Hotshot reporter Percy Crenshaw died on
the last day of my thirty-second year.
I'm crystal clear on the timing, because I remember precisely where I was when I got word the following morning. I was slogging away in the misdemeanor intake unit, issuing criminal trespass after criminal trespass case, thinking to myself, This is a shitty way to spend my thirty-second birthday.
The way I saw it, I had no business working at intake. I have been a prosecutor for seven years, three federally as an Assistant U.S. Attorney in New York City, and four in my current position as a Deputy District Attorney for Multnomah County. Only someone with a local connection would know where Multnomah County is, let alone how to pronounce it. It's the county whose seat is Portland, Oregon, the rainy city in the Pacific Northwest. Not the big one with the needle in the skyline, the smaller one south of there.
Before hearing the news about Percy, my big complaint of the morning -- and the reason I was at intake -- was the protesters. Outsiders might not recognize the county name, but they know about these people, even if they've never made the Oregon connection. My hometown's protesters are the same nuts who stirred up the masses outside the World Trade Organization talks a few years ago. In a smaller local show, they tried to make a lost point about our soldier-a-day situation in the Mideast by upchucking red, white, and blue ipecac when the President showed up for a campaign stop. Some of them are rumored to be responsible for the arsons in California targeting suburban housing developments and SUV dealers.

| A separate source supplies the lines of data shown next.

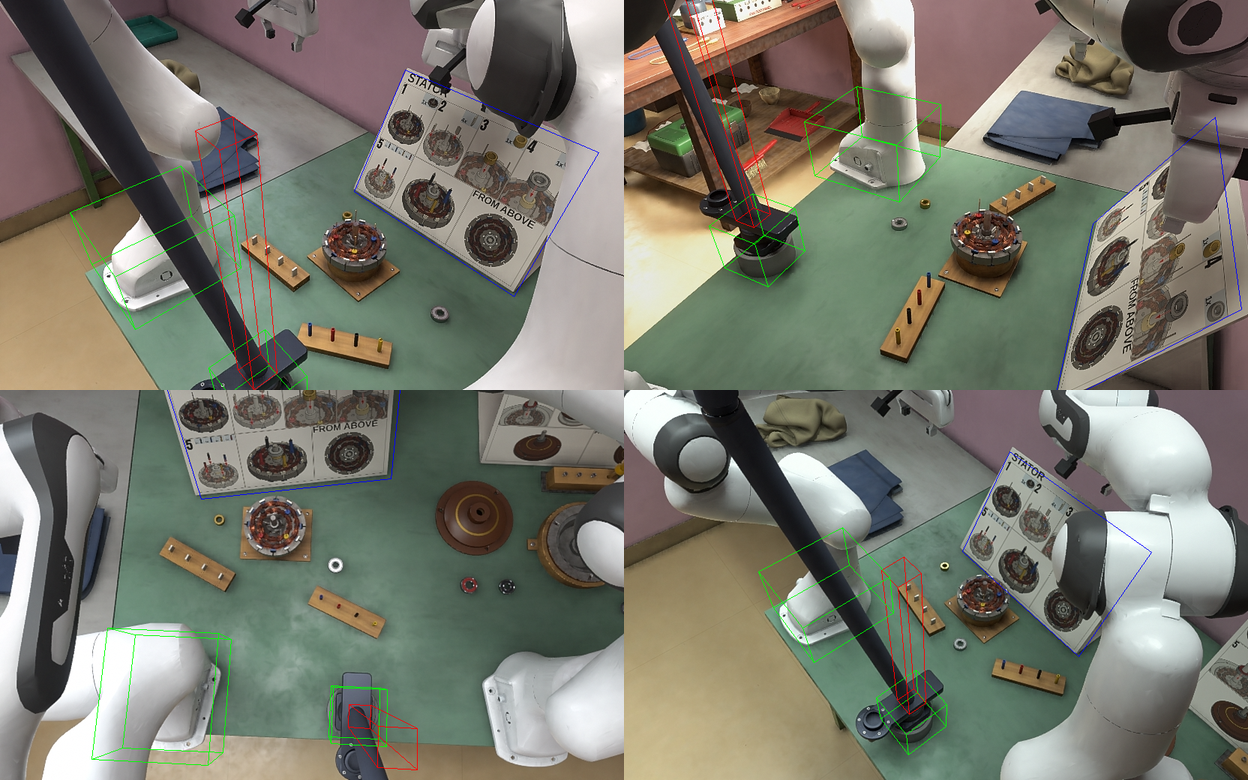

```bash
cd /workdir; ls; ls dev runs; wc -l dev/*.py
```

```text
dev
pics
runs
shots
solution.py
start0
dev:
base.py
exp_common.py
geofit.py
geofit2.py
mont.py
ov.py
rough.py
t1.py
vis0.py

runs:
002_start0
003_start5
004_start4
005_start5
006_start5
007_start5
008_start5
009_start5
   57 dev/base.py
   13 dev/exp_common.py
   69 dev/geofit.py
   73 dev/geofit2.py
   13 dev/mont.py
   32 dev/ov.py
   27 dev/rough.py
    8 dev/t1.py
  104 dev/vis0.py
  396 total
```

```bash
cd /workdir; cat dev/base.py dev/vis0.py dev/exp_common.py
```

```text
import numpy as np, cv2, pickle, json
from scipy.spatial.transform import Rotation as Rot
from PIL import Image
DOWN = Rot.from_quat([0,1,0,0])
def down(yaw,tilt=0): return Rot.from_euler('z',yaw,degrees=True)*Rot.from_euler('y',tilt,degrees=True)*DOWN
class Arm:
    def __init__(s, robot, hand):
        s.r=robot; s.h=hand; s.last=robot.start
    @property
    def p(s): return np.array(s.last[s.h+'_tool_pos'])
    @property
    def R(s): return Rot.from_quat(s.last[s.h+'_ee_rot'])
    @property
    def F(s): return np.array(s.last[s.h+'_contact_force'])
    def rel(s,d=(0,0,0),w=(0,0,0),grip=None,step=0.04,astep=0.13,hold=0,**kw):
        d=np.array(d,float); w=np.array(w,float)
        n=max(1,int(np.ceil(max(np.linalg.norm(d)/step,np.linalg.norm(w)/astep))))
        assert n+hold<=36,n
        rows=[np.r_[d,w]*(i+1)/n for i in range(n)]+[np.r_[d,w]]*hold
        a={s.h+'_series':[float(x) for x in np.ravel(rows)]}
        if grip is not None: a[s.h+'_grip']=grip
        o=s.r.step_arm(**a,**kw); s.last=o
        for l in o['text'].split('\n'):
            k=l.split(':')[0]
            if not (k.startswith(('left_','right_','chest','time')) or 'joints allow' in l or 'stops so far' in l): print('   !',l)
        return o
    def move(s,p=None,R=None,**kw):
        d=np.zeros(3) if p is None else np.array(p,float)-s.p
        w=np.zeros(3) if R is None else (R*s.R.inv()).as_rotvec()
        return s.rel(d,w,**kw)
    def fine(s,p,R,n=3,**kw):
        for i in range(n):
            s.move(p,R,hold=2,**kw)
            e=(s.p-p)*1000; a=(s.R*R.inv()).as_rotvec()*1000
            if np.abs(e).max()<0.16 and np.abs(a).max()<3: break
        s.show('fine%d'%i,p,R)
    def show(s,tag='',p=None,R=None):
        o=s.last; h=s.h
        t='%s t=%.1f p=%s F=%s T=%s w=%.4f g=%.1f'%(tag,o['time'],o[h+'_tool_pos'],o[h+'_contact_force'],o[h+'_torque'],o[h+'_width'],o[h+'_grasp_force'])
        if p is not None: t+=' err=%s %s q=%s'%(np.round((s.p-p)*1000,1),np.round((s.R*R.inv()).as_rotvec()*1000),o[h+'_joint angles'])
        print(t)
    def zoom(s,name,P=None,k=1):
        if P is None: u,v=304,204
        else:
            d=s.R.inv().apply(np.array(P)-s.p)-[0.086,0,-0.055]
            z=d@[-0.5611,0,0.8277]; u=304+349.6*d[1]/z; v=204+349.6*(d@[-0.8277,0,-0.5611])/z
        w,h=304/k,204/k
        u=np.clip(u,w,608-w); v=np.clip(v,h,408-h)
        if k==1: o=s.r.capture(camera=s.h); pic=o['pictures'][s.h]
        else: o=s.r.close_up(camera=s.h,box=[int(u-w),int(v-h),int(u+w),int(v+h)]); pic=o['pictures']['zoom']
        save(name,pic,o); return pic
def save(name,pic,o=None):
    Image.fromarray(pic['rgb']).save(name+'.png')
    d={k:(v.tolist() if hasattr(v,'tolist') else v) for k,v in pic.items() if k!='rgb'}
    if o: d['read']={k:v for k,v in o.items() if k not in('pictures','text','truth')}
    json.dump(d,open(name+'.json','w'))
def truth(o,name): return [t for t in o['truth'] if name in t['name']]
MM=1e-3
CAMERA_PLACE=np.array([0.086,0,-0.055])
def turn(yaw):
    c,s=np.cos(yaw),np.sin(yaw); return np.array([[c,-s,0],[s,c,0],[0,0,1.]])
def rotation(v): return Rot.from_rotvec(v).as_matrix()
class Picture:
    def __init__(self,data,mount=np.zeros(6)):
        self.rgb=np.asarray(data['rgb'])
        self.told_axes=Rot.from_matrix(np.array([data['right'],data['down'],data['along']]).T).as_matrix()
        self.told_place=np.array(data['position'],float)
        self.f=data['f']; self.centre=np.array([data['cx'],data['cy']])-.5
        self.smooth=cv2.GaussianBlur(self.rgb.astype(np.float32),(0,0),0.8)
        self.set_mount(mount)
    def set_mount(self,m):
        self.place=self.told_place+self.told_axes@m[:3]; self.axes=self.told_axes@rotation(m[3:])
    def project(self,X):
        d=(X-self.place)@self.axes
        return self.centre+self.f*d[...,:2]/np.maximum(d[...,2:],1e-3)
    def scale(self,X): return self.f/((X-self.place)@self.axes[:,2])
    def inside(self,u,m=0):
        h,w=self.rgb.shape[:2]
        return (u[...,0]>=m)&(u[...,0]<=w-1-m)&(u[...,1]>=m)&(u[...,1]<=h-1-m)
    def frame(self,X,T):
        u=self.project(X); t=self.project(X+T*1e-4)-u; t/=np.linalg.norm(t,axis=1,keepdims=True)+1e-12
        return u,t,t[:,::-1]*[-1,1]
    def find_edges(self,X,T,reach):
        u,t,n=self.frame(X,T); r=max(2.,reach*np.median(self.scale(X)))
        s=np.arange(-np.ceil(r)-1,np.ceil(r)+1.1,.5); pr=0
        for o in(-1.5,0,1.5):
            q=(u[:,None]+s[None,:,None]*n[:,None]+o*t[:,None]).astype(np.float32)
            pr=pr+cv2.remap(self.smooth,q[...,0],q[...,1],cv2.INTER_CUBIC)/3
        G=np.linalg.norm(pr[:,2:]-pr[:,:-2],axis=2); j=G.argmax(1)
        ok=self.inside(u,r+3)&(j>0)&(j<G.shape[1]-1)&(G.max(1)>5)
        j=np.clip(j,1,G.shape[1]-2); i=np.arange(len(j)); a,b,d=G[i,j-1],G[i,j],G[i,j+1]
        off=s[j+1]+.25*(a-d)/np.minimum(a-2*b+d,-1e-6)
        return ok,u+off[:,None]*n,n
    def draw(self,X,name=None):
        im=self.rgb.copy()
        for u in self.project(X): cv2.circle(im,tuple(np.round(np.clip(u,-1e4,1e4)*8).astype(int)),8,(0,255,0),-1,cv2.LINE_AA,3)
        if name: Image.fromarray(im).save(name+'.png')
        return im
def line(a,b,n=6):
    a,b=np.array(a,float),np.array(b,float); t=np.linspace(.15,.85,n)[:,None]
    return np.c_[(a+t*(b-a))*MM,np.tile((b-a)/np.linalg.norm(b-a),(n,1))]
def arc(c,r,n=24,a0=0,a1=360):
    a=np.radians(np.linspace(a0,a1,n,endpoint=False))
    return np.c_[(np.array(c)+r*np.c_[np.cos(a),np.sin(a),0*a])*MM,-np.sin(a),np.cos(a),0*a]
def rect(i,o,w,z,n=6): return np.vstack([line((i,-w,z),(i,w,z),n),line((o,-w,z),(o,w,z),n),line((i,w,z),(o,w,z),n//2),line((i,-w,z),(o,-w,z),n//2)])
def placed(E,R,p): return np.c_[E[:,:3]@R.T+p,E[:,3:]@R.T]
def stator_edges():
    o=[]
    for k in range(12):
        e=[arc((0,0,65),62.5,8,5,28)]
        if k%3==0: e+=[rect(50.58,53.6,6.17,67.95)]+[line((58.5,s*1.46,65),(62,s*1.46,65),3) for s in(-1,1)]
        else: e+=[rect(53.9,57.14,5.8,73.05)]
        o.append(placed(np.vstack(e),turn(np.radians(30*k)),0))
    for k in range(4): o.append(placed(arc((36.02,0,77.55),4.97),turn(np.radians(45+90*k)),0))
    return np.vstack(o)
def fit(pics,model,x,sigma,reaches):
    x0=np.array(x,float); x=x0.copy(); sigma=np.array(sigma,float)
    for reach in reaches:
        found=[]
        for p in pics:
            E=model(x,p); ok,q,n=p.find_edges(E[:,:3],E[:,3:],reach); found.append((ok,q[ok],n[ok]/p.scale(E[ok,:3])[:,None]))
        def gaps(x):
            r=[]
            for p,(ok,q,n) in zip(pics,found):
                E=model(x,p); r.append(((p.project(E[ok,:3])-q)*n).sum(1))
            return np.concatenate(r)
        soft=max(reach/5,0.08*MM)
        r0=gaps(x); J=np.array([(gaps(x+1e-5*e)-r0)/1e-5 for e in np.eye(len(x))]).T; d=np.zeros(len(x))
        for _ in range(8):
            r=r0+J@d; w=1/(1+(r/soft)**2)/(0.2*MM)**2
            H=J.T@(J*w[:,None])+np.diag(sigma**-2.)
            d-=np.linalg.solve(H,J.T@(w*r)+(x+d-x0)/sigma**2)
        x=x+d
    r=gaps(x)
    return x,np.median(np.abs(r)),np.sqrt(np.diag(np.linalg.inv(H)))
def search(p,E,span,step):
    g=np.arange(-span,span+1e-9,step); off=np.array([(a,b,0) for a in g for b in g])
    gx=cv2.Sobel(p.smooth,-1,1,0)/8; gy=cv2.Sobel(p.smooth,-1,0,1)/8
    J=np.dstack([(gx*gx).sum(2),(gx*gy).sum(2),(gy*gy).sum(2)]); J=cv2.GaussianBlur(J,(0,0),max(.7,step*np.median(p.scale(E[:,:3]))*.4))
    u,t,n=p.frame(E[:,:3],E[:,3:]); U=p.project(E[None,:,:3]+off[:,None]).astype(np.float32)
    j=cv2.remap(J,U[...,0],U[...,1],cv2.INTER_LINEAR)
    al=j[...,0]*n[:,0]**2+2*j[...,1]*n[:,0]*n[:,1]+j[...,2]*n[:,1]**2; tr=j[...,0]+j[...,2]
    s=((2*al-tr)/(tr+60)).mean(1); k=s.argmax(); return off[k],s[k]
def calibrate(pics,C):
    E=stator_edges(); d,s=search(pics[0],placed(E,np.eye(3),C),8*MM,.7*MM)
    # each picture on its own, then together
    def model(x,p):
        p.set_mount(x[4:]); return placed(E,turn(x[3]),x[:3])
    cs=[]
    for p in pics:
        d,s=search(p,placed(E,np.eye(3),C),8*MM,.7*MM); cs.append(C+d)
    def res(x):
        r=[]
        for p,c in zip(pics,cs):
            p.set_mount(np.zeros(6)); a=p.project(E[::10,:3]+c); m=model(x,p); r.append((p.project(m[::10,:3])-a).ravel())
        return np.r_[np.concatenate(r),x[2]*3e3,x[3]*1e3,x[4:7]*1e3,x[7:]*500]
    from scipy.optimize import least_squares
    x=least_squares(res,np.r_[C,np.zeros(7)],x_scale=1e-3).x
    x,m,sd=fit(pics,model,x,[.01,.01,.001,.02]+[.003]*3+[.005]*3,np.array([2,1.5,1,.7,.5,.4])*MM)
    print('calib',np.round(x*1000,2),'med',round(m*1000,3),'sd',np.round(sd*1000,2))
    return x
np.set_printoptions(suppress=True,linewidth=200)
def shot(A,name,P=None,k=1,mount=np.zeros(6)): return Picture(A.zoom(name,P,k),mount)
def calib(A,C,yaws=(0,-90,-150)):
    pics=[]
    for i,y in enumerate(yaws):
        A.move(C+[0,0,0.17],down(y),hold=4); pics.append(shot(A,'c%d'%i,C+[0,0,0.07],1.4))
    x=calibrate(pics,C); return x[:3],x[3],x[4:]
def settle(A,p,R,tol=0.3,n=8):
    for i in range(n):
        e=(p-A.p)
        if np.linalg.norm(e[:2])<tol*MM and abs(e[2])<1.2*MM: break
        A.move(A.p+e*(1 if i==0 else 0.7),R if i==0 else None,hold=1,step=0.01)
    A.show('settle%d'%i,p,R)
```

The political causes may vary, but one thing remains the same: These kids love to protest. And the night before my birthday, the chosen cause was the fatal shooting two weeks earlier of Delores Tompkins, an African-American mother of two, by a patrol officer with the Portland Police Bureau. Like all police shootings, the Tompkins case would be presented to a grand jury before any official determination was made regarding justification. Unlike most, however, this one's purpose would not be simply for appearances. Tompkins had no criminal history, was unarmed, and was shot through the windshield of her car during what should have been a routine stop. And, as often seems to be the case with these things, the police officer in question, Geoff Hamilton, was white.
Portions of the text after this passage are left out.